Mother's Day 2013
My dad asked me to copy this for him ....I thought it was a great thought for Mother's Day....and for all that support others......
The eagle starts off as a very scrawny, buggy-eyed little creature, and grows to be a magnificent bird with a wing span of up to 71/2 feet. Its talons are four times stronger than a human hand. It can weigh up to 11 kilograms and reach speeds of up to 120 kilometres per hour. It can fly 50 to 100 miles a day in search of food and can spot its prey over a kilometre away, though some say three kilometres. It can fly higher into the heavens than any other bird and live for 70 to 120 years. It is a majestic bird, king of the air.
How does a little eagle morph into such an amazing creature? How does the parent eagle give roots and wings to the baby eaglet? It begins at birth. When the baby eagle is born in the shell, it has to peck its way out. The mother can hear it and see a little beak poking through, but it can take three days for the eaglet to peck its way out into the world. During that time, the mother does nothing to help, and this is the first test for both mom and her baby. If the mother helped her baby come into the world, it would not have the strength or will to thrive, much less survive.
The baby arrives and finds itself in a massive nest, which can be as large as three feet deep and eight feet across. It’s lost in the nest and can’t see over the top. That’s when the mother gives her little eaglet roots and muscles in its wings and stability, routine, nourishment; all the things you pour into a child when they are little. The parent disciplines the child and prunes their roots, but she never clips their wings. The wing muscles have to develop, and despite the fact that eagles are the most competent fliers among the entire bird kingdom, they do not instinctively know how to fly. They have to be taught, and they learn by watching its parents soaring in the sky, and sees them swooping down for food and bringing it home.

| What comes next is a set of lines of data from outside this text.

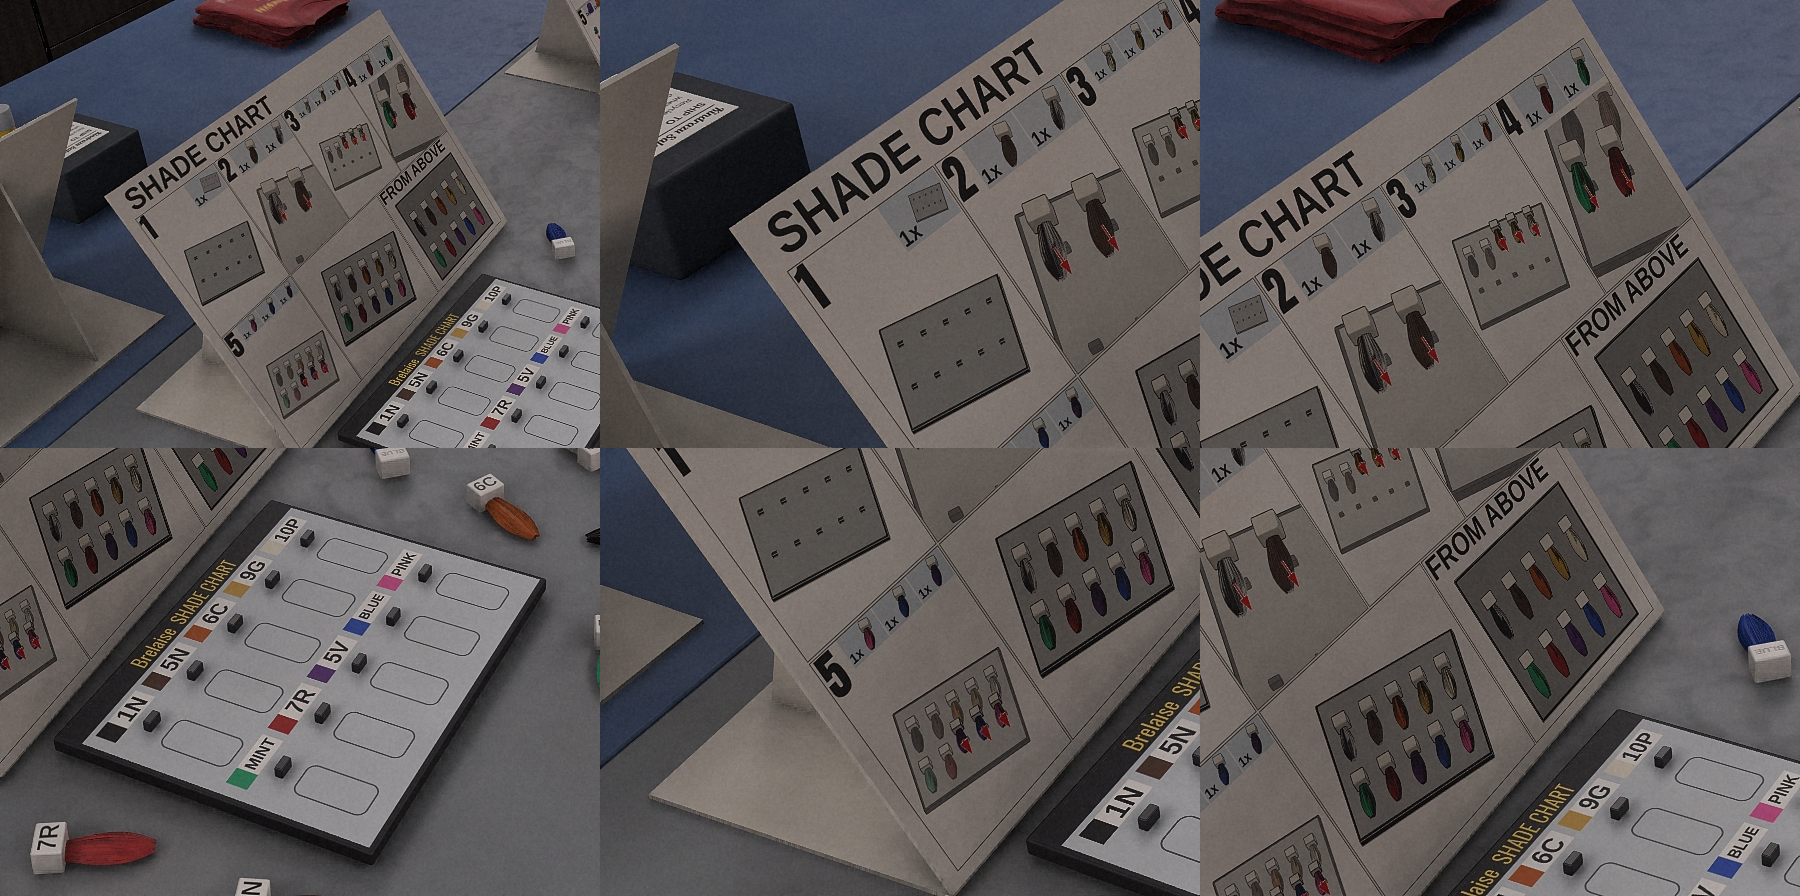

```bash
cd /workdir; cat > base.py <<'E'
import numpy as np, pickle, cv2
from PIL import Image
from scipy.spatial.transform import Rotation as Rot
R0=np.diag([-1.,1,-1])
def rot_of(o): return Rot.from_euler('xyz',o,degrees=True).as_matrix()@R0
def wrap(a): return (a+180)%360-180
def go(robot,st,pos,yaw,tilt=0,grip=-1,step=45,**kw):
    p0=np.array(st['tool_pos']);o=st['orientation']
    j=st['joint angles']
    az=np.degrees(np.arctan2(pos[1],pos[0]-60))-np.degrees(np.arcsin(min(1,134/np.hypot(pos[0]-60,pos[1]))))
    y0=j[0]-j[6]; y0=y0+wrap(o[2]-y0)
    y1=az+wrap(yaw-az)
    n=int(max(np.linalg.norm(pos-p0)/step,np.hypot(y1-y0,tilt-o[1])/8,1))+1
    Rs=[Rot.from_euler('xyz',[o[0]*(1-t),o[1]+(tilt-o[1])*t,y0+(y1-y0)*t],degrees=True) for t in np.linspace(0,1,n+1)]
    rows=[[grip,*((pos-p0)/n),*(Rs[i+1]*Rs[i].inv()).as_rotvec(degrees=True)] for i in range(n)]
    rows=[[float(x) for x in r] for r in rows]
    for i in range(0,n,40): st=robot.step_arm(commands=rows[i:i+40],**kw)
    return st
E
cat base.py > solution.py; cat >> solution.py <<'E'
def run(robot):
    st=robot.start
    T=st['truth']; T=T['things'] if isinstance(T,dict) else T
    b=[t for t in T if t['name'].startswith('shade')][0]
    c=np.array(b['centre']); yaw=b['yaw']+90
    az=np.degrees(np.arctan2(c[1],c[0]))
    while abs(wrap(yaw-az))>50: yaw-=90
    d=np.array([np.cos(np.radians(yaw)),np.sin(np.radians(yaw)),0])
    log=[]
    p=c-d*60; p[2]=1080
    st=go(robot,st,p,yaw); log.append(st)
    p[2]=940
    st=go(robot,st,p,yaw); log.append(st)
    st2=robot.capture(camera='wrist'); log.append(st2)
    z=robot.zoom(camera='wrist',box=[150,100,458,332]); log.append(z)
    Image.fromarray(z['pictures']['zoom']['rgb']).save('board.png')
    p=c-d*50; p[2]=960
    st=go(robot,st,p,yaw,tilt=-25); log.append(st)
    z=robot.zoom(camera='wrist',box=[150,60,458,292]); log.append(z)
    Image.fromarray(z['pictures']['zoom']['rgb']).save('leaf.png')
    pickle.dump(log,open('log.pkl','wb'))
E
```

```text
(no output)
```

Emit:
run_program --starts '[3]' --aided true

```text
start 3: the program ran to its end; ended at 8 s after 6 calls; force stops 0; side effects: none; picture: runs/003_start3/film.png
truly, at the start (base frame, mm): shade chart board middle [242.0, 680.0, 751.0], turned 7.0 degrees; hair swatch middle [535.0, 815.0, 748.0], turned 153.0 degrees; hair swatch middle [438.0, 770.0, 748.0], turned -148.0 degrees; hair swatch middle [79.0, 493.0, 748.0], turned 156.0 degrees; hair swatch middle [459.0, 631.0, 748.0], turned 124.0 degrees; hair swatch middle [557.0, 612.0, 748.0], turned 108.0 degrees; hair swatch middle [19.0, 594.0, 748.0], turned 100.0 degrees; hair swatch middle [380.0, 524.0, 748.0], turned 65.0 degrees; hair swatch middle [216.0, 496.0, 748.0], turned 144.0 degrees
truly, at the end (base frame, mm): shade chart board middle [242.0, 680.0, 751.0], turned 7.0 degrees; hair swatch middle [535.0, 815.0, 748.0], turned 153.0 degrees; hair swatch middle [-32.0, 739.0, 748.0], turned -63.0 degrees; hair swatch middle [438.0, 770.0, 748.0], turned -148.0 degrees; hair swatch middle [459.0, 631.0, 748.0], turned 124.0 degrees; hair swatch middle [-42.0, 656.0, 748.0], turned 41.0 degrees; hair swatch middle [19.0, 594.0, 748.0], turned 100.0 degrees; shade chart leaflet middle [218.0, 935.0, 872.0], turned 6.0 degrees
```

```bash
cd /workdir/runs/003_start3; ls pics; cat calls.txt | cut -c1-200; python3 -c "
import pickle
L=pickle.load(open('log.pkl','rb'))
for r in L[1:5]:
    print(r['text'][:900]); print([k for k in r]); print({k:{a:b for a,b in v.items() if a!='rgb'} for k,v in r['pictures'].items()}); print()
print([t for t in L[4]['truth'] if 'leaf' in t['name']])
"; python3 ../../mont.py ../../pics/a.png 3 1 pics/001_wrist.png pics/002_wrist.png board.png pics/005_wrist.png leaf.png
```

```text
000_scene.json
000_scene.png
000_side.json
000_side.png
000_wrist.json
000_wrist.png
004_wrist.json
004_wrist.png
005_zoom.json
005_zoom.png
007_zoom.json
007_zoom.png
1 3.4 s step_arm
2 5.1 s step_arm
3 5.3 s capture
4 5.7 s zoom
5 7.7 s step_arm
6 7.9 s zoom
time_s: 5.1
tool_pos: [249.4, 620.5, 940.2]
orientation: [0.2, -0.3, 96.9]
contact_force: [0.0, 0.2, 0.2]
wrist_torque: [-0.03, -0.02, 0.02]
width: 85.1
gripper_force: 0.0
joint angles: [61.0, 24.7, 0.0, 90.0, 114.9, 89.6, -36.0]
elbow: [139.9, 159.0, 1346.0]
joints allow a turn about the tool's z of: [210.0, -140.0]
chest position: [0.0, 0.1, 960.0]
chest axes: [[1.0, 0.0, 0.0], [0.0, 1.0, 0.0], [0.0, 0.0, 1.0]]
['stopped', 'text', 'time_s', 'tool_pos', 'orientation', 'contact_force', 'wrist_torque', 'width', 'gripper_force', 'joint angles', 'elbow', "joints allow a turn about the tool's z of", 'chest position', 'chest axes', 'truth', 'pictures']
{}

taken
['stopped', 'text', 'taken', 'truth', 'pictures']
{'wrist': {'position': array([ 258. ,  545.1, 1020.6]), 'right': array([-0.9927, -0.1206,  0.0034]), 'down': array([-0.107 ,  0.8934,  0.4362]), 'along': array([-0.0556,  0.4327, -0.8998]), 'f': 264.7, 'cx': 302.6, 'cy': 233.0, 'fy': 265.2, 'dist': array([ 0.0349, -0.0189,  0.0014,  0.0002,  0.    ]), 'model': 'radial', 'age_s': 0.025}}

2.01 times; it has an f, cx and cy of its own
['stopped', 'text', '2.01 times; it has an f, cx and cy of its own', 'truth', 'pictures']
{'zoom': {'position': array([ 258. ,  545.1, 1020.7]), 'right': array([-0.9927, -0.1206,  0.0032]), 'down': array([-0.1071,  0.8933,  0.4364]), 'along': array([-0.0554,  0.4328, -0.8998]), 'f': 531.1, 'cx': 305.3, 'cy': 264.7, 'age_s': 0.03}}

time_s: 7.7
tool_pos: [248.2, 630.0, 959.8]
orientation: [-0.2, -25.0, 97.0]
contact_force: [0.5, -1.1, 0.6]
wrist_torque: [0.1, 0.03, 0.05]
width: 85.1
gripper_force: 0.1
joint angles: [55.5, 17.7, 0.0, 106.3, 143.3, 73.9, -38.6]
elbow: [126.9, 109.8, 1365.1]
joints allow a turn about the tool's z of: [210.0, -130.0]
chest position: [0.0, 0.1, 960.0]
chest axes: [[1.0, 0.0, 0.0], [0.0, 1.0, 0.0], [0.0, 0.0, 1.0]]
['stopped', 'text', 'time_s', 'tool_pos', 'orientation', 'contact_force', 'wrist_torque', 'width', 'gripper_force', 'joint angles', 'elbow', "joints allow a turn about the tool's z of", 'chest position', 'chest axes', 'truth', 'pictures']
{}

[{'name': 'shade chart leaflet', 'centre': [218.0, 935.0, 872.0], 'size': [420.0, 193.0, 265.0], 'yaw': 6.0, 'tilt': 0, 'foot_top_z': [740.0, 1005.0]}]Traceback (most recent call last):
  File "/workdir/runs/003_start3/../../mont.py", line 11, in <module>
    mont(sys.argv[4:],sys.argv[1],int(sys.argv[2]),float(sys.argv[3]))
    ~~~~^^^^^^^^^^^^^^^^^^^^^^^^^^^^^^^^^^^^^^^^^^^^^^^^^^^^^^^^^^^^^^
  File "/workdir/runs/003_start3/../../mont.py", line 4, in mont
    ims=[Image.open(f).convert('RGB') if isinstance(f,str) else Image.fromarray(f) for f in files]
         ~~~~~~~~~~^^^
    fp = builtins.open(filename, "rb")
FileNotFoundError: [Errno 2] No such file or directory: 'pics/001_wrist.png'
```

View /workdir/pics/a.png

Eagles find their prey, which is always fresh meat, and they place it in the nest a little distance from their baby. The little eaglet strengthens its legs to get to the food and then learns how to tear off little bite-size pieces. As the baby eats, remarkably, the mother sits on the edge of the nest and flaps her wings. The baby copies the mother, and flaps its wings while eating. The mother hovers above the nest and creates a down draft, which lifts the little chick off its feet and amazingly, it finds itself flying for a moment in the nest, then drops back down. It’s adventurous and fun. The baby hardly realizes it has flown, but from the moment it’s born, the mother is teaching it to be independent. The little eaglet has cracked its own way into the world, is strengthening its legs, tearing its own meat, testing its wings and the mother is hovering.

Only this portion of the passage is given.